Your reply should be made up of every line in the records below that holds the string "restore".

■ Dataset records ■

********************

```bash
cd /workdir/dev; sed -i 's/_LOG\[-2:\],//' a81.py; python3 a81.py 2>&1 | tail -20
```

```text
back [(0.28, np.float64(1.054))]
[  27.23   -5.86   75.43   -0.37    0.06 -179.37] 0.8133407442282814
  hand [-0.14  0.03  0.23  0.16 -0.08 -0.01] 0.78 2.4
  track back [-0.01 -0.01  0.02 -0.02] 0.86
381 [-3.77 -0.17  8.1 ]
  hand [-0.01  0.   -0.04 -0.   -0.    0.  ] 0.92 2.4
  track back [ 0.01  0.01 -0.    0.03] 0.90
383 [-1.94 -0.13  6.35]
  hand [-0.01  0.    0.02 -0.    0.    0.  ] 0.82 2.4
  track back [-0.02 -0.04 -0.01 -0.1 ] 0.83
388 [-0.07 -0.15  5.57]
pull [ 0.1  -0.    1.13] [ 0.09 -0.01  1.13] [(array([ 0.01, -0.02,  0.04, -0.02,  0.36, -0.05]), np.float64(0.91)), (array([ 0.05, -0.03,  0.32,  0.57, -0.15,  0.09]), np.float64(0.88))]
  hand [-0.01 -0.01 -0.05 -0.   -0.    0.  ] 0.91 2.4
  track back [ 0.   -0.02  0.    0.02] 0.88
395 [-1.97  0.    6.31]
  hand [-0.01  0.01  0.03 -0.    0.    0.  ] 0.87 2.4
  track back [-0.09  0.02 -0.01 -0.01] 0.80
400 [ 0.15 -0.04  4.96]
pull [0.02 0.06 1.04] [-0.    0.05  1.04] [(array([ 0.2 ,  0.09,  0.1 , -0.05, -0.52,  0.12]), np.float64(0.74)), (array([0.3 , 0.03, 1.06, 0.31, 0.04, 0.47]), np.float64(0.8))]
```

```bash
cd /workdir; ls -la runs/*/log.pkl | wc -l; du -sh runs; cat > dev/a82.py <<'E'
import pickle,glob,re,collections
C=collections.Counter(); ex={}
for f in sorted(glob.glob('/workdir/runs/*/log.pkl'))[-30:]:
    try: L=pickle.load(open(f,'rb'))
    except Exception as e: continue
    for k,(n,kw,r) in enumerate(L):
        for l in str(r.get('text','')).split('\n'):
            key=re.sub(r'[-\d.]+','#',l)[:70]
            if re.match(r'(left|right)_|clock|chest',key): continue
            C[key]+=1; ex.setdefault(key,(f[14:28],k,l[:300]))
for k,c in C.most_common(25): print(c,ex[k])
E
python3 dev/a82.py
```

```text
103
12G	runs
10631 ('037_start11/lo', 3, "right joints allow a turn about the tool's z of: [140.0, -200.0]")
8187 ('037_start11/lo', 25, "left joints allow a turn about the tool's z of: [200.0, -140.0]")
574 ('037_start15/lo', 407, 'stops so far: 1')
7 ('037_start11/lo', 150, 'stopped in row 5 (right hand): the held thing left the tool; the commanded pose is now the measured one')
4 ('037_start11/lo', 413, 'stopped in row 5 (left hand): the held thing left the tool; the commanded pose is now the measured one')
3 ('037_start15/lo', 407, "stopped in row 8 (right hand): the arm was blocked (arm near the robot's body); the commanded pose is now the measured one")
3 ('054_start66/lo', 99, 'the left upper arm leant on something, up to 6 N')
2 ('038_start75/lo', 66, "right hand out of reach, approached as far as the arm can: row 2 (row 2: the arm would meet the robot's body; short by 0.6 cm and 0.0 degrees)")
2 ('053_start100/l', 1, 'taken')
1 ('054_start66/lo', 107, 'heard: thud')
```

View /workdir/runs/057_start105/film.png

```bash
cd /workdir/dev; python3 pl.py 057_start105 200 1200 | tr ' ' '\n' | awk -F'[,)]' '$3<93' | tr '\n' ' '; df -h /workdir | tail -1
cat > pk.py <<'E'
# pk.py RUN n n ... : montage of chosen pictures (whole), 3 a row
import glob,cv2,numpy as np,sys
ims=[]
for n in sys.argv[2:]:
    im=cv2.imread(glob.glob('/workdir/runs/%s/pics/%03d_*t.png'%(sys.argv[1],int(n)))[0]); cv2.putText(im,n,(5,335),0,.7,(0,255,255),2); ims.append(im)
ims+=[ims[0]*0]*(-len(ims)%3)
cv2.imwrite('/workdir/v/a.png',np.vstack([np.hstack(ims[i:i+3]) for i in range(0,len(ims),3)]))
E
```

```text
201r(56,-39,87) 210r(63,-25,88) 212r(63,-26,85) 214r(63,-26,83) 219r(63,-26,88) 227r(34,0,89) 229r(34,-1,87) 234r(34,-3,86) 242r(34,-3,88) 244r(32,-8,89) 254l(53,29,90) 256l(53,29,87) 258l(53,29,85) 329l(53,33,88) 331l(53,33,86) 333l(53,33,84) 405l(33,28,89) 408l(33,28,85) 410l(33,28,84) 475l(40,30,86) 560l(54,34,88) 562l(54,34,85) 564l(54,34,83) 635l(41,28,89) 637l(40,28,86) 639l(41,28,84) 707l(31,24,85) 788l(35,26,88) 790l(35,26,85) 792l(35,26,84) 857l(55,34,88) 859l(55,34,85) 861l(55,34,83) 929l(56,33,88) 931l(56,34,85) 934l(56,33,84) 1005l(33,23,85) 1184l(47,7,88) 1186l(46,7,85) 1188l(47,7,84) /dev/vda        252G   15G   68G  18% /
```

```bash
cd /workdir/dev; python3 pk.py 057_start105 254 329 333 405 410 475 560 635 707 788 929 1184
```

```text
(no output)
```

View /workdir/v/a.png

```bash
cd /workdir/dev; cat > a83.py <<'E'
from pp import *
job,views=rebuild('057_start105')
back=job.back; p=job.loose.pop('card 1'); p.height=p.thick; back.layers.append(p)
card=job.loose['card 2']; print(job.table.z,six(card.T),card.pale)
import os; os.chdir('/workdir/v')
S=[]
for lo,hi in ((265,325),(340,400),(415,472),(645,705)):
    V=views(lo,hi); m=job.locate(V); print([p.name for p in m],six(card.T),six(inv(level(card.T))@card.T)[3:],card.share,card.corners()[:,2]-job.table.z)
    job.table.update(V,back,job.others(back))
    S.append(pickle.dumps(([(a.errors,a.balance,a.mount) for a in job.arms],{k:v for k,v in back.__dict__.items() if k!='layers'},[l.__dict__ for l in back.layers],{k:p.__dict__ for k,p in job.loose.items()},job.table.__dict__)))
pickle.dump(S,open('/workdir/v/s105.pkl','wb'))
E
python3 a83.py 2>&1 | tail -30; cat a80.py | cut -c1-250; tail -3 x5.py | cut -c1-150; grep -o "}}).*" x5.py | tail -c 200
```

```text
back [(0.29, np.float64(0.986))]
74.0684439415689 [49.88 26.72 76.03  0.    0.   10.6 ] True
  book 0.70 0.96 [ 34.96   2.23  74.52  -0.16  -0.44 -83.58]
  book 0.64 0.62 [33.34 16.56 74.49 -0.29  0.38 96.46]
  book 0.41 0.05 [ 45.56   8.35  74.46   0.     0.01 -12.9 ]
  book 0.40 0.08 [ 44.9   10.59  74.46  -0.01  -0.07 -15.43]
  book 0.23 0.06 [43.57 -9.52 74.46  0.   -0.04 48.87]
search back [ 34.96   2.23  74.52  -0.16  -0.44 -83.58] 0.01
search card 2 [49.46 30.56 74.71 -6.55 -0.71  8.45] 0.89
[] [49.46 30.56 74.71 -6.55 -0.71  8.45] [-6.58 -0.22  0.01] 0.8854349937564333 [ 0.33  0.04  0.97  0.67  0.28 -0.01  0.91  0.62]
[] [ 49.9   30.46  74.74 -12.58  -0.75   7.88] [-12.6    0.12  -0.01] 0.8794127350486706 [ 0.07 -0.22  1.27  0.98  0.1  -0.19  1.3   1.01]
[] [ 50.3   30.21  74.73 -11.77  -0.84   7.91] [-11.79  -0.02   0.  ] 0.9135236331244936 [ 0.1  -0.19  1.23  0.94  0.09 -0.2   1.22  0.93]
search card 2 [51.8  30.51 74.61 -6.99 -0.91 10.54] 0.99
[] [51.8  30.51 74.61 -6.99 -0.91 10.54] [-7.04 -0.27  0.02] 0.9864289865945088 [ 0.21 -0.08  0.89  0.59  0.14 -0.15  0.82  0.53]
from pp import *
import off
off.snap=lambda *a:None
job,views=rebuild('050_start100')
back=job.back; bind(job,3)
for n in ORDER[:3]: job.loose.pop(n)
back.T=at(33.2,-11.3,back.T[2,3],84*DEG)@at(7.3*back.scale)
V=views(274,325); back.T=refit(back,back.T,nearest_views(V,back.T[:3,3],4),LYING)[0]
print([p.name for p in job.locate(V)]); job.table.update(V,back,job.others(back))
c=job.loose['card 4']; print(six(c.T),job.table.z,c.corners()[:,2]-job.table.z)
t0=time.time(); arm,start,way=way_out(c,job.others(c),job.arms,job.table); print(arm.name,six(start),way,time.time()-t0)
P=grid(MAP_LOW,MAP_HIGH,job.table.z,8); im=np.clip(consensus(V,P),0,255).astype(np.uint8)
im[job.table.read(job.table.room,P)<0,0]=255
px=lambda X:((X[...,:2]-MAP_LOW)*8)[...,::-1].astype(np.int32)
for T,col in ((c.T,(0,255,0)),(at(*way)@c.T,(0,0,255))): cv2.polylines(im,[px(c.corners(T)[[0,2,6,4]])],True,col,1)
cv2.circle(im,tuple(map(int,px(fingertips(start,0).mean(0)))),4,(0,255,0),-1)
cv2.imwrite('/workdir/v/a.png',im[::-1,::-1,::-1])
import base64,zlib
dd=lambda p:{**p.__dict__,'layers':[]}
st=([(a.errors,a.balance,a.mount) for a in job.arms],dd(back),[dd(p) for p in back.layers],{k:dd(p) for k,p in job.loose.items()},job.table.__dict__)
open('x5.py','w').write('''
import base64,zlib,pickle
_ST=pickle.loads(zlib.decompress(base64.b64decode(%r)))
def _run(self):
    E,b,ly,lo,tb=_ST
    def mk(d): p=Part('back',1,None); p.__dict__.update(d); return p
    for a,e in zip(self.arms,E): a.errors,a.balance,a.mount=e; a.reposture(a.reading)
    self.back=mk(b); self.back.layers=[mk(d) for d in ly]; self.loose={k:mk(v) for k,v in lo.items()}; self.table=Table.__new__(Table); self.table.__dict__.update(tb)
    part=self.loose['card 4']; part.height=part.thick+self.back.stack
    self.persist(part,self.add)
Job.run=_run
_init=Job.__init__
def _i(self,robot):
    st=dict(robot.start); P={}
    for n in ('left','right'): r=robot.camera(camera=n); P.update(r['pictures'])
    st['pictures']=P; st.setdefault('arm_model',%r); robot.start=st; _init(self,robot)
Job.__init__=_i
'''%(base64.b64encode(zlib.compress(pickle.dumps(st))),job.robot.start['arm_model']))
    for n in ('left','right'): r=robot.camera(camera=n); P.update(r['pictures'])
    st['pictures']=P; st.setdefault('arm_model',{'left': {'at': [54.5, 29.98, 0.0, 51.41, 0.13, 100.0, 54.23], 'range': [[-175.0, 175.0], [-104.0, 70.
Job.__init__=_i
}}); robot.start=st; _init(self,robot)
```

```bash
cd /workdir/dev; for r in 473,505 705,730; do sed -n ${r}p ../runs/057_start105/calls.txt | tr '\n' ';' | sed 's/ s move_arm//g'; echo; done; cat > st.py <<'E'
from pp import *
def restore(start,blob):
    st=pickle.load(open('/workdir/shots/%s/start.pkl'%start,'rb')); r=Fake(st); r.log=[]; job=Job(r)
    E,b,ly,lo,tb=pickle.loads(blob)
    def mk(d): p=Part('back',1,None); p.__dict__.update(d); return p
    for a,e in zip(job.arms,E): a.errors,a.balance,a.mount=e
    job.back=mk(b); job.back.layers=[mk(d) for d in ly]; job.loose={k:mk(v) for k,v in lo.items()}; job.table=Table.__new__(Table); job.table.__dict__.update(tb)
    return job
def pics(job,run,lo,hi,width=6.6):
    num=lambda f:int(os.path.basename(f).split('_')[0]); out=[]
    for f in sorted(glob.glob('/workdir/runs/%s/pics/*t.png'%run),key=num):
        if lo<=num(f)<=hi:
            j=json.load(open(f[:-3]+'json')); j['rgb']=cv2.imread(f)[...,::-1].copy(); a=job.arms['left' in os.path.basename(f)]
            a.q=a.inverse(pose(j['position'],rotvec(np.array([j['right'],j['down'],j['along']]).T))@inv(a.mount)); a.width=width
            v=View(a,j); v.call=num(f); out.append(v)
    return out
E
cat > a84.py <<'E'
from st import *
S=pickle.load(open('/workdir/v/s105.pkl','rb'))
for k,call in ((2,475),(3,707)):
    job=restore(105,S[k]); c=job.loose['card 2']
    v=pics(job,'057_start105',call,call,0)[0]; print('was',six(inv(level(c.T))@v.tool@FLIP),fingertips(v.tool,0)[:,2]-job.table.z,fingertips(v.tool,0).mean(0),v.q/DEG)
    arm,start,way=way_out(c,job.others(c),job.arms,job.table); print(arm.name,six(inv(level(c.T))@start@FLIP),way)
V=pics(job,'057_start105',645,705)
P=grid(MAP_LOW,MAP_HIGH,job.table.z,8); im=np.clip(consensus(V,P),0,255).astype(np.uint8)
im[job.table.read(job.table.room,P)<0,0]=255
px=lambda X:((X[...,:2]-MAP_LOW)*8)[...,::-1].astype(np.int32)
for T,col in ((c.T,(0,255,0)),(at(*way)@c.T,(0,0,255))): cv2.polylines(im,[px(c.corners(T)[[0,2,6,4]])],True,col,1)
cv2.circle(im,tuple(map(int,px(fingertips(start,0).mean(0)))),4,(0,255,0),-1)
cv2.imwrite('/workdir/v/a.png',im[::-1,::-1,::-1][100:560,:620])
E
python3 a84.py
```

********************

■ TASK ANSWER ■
def restore(start,blob):
    job=restore(105,S[k]); c=job.loose['card 2']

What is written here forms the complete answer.